But for some reason, the node object in the cluster does not reflect that in the K8s API: kubectl describe node

  Hostname:     ip-192-168-92-51.us-west-2.compute.internal
Capacity:
  attachable-volumes-aws-ebs:  25
  cpu:                         4
  ephemeral-storage:           1073420188Ki
  hugepages-1Gi:               0
  hugepages-2Mi:               0
  memory:                      16073648Ki
  pods:                        58
Allocatable:
  attachable-volumes-aws-ebs:  25
  cpu:                         3920m
  ephemeral-storage:           988190301799
  hugepages-1Gi:               0
  hugepages-2Mi:               0
  memory:                      15056816Ki
  pods:                        58

Only reports ~988 GB

What's interesting is that once you either reboot the worker node or restart the kubelet service, the stats sync up correctly: After rebooting, kubectl describe node:

  Hostname:     ip-192-168-92-51.us-west-2.compute.internal
Capacity:                                                         
  attachable-volumes-aws-ebs:  25                                                                                                      cpu:                         4
  ephemeral-storage:           4644686536Ki
  hugepages-1Gi:               0
  hugepages-2Mi:               0
  memory:                      16073648Ki
  pods:                        58 
Allocatable:
  attachable-volumes-aws-ebs:  25 
  cpu:                         3920m
  ephemeral-storage:           4279469362667
  hugepages-1Gi:               0
  hugepages-2Mi:               0
  memory:                      15056816Ki
  pods:                        58 

ephemeral-storage correctly reports the 4.2 TB available.
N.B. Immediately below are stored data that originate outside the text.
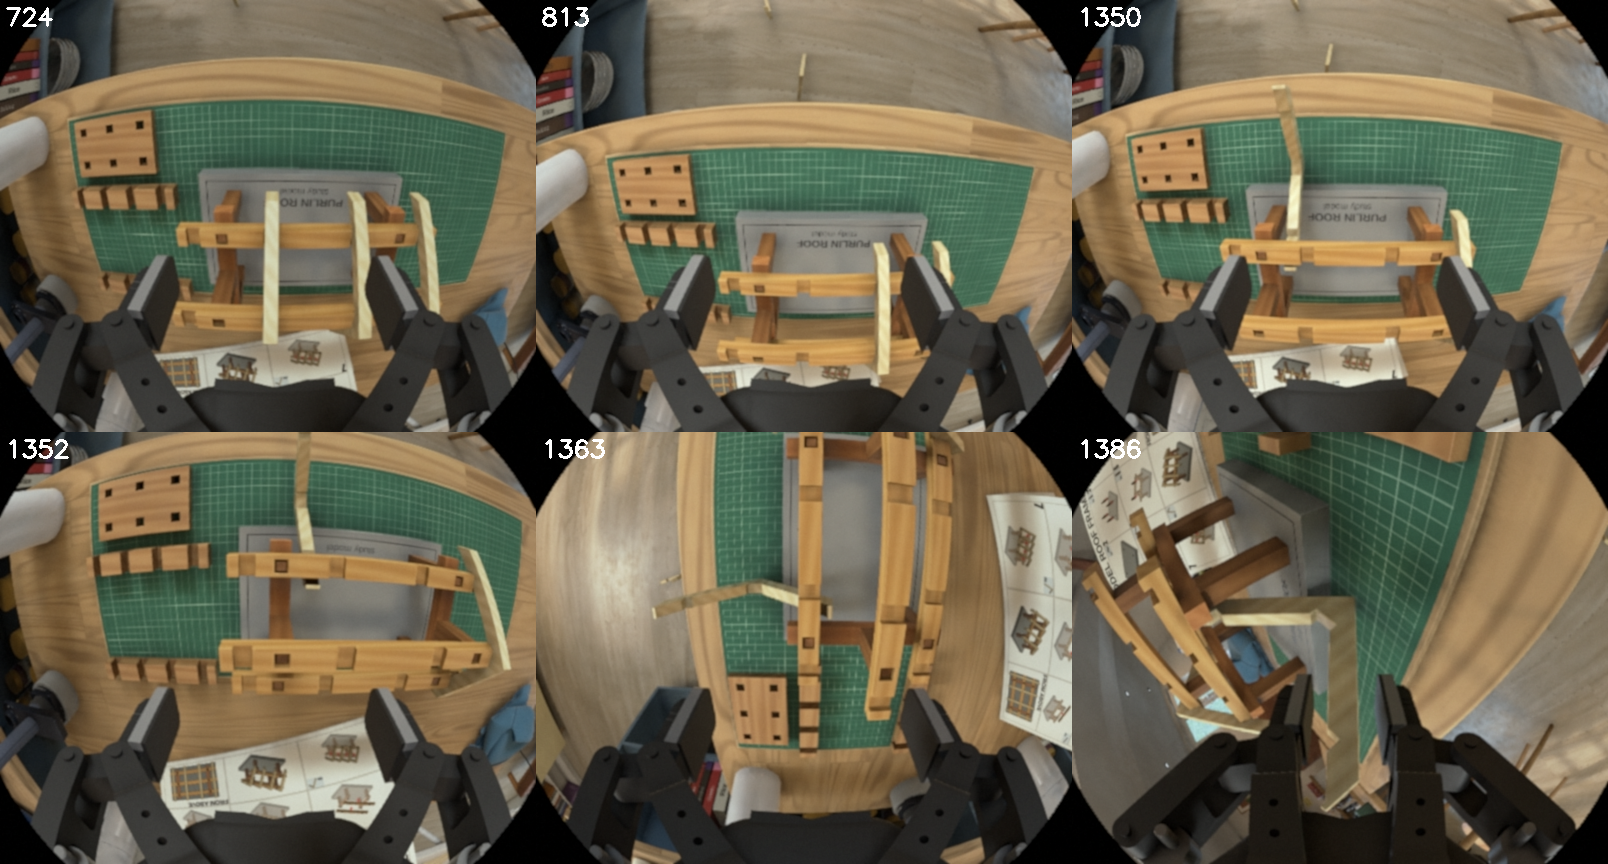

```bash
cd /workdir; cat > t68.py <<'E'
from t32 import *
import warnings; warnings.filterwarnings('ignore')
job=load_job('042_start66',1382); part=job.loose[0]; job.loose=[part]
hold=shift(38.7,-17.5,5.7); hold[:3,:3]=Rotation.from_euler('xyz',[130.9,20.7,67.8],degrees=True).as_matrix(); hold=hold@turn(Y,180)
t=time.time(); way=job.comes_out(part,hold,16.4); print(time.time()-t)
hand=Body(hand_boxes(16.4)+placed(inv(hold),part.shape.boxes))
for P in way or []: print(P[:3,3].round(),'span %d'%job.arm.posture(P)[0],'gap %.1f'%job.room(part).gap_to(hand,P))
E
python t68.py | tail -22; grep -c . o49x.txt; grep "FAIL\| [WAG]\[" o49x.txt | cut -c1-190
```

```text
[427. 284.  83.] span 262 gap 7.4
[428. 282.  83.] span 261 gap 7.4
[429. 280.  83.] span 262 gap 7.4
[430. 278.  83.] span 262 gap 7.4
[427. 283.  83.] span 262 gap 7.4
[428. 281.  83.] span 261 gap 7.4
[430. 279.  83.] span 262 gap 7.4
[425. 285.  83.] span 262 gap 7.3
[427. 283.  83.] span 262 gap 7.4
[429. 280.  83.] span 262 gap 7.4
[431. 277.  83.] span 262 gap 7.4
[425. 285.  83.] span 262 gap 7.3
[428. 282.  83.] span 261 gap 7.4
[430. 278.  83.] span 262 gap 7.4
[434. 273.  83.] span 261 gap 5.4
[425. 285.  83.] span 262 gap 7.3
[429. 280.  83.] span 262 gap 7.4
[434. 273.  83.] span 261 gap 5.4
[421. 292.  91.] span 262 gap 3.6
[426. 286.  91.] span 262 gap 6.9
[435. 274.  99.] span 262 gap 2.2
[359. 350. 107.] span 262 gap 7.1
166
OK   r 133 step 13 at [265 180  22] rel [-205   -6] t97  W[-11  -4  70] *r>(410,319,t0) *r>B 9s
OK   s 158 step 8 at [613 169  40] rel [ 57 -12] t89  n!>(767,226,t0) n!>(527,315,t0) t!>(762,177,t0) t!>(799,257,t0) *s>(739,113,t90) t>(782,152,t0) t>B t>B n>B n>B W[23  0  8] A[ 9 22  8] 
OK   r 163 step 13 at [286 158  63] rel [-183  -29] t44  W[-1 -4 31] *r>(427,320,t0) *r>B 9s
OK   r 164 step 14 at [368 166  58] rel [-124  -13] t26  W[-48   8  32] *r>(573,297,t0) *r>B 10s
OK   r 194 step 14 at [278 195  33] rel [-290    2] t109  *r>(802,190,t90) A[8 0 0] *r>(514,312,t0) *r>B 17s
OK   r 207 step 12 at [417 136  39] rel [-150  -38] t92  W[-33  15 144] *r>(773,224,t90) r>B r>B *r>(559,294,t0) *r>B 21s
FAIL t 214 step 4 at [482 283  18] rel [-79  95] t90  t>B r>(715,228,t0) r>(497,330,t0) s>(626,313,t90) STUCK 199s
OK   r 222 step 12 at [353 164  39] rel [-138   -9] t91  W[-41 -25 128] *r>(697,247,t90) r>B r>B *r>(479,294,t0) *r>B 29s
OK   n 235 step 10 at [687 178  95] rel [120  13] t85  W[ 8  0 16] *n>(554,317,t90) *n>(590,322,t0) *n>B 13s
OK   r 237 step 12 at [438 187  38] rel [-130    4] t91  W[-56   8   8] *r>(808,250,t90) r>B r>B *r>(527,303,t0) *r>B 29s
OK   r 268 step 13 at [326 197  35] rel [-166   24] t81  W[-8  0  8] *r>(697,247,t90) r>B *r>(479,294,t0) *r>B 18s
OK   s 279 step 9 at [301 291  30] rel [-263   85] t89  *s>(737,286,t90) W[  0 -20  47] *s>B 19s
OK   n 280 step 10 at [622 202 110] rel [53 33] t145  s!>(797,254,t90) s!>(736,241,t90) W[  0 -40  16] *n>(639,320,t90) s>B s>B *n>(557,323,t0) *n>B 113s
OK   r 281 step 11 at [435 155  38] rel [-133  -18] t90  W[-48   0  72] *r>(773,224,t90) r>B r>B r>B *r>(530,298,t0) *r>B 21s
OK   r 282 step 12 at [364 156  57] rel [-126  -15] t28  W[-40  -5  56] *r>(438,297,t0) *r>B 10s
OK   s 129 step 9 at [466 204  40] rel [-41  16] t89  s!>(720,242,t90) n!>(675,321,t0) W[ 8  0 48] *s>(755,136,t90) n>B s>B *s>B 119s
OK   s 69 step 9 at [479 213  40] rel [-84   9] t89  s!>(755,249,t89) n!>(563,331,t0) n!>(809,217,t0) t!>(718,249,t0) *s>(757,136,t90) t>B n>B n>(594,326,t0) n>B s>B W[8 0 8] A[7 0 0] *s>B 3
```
So it seems like kubelet is not updating node filesystem stats to the K8s API as frequently as it should. I currently can't explain why this is happening on Bottlerocket and not replicating on AL2. I suspect the kubelet fallback to querying the CRI has something to do with it, i.e. cri/containerd vs dockershim (https://github.com/kubernetes/kubernetes/pull/51152).

If you want to work around this issue, you can reboot the nodes or restart kubelet to get kubelet to start reporting the correct ephemeral storage capacity. In the meantime, I'll spend more time digging into kubelet/containerd.

stmcginnis commented 1 year ago

Wondering if you are still seeing this behavior. If so, do the stats eventually correct themselves, or once it's in this state does it keep reporting the wrong size indefinitely.

There's a 10 second cache timeout for stats, so I wonder if we are hitting a case where the data in the cache needs to be invalidated before it actually checks again and gets the full storage space.

tweeks-reify commented 8 months ago

We ran into a similar issue as well on 1.28 resulting in pods unschedulable due to insufficient storage. I tried rebooting but that didn't seem to work

In our case we have a second EBS volume (1TB) we are using and it seems like its not picking it up at all.

I didn't realized I needed to specify the device as /dev/xvdb (/dev/xvda works on the aws linux ami), works fine once updated to that.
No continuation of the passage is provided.